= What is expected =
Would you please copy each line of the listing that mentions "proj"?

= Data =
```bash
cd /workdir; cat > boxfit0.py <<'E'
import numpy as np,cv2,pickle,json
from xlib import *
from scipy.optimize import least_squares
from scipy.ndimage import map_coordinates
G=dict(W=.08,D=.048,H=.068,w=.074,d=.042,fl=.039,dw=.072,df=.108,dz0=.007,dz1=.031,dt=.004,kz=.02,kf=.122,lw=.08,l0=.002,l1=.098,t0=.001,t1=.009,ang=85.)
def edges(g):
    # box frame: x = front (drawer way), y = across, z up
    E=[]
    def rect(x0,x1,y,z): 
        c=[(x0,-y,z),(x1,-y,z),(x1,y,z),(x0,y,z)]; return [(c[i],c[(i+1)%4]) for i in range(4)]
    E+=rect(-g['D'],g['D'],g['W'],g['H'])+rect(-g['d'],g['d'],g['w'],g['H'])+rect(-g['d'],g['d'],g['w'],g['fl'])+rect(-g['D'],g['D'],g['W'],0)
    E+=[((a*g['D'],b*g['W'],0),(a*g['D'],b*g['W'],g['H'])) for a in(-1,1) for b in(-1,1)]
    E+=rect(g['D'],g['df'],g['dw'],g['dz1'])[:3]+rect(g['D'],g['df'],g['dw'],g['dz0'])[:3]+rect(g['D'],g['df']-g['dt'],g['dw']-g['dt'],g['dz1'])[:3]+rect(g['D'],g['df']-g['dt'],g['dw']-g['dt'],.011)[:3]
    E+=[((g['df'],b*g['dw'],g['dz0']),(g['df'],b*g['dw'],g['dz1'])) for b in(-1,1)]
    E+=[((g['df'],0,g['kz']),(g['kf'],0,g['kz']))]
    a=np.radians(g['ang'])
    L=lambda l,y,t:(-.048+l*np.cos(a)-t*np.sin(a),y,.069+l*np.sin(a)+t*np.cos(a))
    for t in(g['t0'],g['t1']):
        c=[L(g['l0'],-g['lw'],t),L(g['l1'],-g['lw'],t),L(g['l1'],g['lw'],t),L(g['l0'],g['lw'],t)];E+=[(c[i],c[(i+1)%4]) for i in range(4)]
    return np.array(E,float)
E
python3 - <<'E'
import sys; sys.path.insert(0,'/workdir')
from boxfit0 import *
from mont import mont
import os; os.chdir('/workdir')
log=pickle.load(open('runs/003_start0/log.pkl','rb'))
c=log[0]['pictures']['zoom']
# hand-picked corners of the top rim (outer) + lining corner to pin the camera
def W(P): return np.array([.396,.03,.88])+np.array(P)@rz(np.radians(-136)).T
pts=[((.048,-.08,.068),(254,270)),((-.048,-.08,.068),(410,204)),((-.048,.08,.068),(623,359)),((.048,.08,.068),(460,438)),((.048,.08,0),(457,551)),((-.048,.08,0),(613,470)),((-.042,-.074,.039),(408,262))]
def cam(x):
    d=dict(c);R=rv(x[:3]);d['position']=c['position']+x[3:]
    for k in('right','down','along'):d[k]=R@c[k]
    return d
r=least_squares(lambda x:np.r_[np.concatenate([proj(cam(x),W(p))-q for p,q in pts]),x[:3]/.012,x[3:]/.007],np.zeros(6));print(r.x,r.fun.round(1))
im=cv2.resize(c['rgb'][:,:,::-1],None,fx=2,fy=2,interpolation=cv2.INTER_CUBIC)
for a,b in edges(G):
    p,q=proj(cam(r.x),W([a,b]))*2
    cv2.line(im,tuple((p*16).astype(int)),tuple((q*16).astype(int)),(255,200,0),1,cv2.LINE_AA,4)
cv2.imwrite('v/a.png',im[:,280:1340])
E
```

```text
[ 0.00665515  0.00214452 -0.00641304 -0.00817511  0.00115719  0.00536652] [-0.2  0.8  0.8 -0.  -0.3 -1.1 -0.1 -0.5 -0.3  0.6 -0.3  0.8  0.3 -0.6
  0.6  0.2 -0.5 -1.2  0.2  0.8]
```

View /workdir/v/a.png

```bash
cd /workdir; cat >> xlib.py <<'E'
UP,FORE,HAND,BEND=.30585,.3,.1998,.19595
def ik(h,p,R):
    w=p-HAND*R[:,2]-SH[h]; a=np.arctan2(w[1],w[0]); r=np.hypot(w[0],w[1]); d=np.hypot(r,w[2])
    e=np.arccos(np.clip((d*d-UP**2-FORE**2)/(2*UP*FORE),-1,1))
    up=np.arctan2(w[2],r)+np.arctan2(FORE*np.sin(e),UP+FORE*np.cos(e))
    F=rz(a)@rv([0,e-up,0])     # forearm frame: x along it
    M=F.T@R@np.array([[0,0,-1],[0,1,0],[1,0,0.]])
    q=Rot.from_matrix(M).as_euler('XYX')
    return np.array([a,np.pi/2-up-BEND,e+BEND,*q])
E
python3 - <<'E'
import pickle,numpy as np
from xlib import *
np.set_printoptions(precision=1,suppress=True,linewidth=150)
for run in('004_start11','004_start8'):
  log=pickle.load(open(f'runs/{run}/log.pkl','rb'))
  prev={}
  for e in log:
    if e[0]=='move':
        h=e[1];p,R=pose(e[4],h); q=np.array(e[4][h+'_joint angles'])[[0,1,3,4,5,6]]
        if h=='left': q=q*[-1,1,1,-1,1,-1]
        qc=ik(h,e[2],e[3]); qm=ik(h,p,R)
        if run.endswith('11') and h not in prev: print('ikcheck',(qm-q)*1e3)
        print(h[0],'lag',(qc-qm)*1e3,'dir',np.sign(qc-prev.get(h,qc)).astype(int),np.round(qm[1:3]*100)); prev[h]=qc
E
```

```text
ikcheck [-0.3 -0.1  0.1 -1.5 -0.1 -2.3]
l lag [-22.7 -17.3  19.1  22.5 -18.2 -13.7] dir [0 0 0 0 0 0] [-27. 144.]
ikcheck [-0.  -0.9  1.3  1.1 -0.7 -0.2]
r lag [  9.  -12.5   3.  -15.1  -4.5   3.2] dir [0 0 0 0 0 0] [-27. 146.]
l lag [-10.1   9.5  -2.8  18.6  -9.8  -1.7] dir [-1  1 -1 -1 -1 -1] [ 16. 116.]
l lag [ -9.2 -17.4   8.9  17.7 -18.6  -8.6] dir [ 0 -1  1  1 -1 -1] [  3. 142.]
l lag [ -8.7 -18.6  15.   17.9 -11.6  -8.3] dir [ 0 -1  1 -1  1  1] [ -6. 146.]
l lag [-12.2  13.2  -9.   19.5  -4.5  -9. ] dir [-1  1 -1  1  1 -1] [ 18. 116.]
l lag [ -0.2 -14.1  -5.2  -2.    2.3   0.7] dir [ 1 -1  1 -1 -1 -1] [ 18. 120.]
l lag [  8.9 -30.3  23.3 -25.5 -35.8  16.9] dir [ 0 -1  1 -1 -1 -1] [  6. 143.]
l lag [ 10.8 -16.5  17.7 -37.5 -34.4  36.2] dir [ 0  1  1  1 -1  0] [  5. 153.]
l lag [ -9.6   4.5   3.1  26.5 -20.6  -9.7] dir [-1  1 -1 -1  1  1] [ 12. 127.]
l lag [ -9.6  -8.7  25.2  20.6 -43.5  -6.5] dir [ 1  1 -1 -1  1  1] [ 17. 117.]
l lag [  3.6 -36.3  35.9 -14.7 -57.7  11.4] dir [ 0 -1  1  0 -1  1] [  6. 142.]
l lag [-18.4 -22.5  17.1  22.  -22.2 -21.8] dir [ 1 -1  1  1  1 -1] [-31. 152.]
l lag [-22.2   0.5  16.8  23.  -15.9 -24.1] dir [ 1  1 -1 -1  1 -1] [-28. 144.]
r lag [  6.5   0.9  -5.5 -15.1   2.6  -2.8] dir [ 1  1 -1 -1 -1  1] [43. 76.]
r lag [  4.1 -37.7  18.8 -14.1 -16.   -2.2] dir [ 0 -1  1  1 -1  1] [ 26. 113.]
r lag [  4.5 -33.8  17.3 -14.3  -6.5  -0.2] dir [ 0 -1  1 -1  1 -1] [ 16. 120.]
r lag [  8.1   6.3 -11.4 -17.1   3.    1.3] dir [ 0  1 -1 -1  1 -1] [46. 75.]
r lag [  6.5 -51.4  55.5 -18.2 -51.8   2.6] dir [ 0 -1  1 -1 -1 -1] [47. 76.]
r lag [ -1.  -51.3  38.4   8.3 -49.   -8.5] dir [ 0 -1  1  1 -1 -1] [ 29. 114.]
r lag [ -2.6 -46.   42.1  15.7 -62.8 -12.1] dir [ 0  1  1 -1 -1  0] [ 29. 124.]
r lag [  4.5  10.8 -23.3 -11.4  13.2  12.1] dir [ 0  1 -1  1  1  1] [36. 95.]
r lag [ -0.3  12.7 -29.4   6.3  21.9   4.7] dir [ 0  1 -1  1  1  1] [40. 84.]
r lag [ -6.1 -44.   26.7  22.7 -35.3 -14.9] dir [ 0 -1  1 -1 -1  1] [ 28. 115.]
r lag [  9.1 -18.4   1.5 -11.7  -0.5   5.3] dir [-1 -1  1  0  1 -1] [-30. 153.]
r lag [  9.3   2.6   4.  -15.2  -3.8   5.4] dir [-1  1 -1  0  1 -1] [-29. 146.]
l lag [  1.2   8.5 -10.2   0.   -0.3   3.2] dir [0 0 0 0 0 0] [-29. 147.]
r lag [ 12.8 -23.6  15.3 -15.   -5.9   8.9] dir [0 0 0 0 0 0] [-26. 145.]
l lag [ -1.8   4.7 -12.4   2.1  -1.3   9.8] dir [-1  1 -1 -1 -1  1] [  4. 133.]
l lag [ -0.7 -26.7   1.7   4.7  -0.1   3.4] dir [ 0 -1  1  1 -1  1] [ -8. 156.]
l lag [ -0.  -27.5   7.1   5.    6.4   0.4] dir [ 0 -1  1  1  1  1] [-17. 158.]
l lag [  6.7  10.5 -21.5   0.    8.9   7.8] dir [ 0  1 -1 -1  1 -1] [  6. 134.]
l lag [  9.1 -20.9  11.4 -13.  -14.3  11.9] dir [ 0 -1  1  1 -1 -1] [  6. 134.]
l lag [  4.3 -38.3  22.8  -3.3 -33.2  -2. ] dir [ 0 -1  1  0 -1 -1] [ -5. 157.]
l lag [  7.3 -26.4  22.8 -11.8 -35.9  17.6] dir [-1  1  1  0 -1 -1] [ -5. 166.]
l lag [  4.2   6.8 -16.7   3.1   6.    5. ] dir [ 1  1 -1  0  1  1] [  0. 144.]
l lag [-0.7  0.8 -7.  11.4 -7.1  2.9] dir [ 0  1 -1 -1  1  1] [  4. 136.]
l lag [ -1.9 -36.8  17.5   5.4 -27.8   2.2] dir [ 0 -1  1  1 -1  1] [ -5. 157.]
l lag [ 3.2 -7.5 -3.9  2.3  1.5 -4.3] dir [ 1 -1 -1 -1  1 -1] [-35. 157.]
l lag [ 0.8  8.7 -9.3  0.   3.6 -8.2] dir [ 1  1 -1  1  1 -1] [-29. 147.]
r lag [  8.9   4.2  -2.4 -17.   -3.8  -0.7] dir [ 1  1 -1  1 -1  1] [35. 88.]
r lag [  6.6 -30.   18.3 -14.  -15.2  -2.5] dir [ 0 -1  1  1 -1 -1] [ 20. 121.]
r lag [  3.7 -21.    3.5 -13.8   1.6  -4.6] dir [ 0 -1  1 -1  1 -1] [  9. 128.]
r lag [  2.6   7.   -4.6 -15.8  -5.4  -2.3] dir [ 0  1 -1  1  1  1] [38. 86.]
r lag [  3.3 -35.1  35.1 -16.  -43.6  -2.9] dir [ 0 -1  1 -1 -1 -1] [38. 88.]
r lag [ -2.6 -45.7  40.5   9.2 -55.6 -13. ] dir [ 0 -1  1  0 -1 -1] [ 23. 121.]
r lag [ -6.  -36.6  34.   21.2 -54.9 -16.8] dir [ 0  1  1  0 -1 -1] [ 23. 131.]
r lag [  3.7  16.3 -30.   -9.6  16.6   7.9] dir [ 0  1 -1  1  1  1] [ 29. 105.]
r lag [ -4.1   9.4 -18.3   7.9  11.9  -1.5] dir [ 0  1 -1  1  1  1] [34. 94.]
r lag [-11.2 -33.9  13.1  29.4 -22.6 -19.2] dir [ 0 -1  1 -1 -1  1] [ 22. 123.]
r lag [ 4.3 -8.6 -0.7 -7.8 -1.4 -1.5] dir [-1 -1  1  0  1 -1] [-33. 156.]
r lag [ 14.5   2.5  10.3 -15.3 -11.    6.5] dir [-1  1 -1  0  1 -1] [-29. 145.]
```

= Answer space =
r=least_squares(lambda x:np.r_[np.concatenate([proj(cam(x),W(p))-q for p,q in pts]),x[:3]/.012,x[3:]/.007],np.zeros(6));print(r.x,r.fun.round(1))
    p,q=proj(cam(r.x),W([a,b]))*2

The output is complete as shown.